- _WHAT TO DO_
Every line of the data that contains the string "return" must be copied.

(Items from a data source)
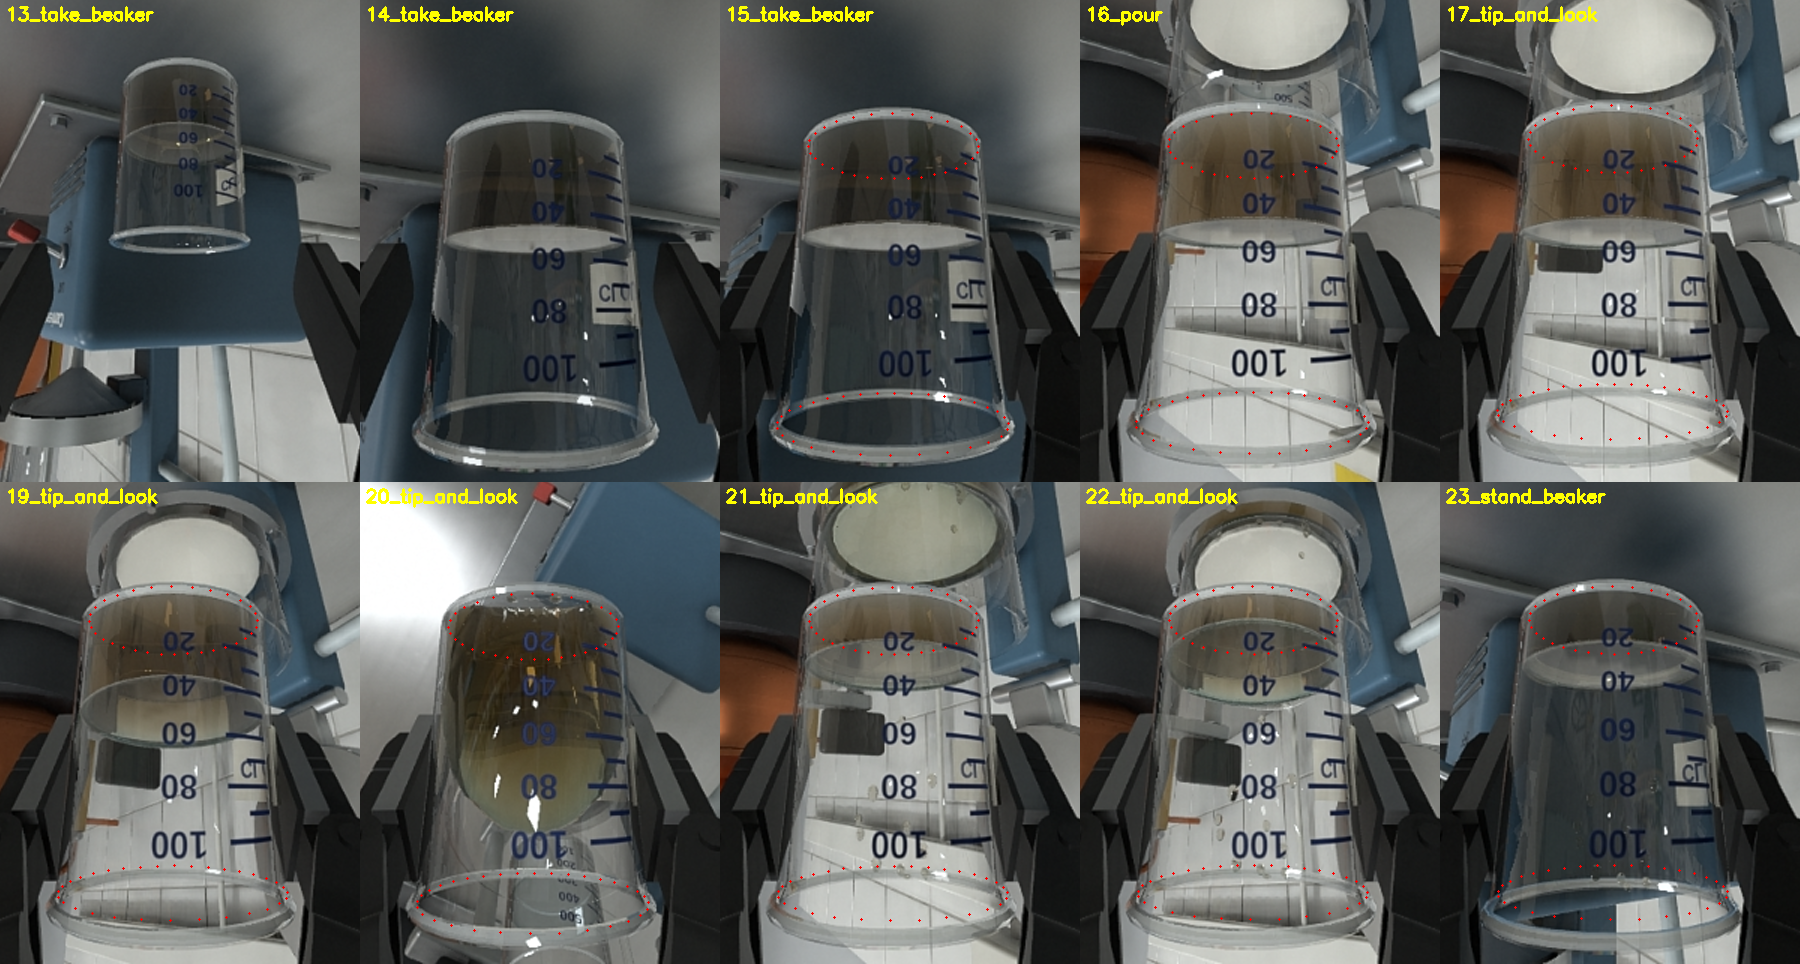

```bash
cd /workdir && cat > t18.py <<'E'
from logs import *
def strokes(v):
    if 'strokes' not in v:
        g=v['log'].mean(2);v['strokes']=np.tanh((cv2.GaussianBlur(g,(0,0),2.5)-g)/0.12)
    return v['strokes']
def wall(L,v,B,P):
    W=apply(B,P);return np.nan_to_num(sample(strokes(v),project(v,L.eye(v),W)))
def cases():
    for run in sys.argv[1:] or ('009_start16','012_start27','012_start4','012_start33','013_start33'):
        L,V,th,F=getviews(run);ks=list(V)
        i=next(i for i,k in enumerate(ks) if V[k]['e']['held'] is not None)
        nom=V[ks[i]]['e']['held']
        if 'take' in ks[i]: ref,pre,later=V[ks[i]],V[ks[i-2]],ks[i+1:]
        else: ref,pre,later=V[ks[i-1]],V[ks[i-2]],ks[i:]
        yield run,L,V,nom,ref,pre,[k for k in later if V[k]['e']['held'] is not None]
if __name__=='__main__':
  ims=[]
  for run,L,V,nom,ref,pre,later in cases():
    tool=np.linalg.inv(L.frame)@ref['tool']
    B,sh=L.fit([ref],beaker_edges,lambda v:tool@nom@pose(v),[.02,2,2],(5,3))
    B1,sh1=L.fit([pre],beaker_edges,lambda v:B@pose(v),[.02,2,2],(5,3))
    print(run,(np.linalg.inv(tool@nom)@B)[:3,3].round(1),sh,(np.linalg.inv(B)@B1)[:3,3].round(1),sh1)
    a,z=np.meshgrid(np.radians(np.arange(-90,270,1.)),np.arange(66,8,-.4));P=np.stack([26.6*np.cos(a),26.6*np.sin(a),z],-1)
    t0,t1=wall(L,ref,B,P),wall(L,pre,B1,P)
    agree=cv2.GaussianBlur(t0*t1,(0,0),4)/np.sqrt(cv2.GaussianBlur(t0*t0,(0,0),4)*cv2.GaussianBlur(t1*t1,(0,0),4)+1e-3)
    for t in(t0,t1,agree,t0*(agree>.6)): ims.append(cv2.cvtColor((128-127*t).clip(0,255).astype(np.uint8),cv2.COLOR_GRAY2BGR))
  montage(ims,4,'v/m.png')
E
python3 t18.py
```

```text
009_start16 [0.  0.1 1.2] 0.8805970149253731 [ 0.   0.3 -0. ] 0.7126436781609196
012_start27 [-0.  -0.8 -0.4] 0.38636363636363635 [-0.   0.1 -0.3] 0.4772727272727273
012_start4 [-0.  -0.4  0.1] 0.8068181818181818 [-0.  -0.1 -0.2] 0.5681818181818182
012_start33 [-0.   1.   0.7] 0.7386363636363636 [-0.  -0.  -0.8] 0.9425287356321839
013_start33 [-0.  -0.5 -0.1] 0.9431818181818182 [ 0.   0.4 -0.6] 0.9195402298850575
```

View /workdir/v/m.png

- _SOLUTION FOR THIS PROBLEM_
    return v['strokes']
    W=apply(B,P);return np.nan_to_num(sample(strokes(v),project(v,L.eye(v),W)))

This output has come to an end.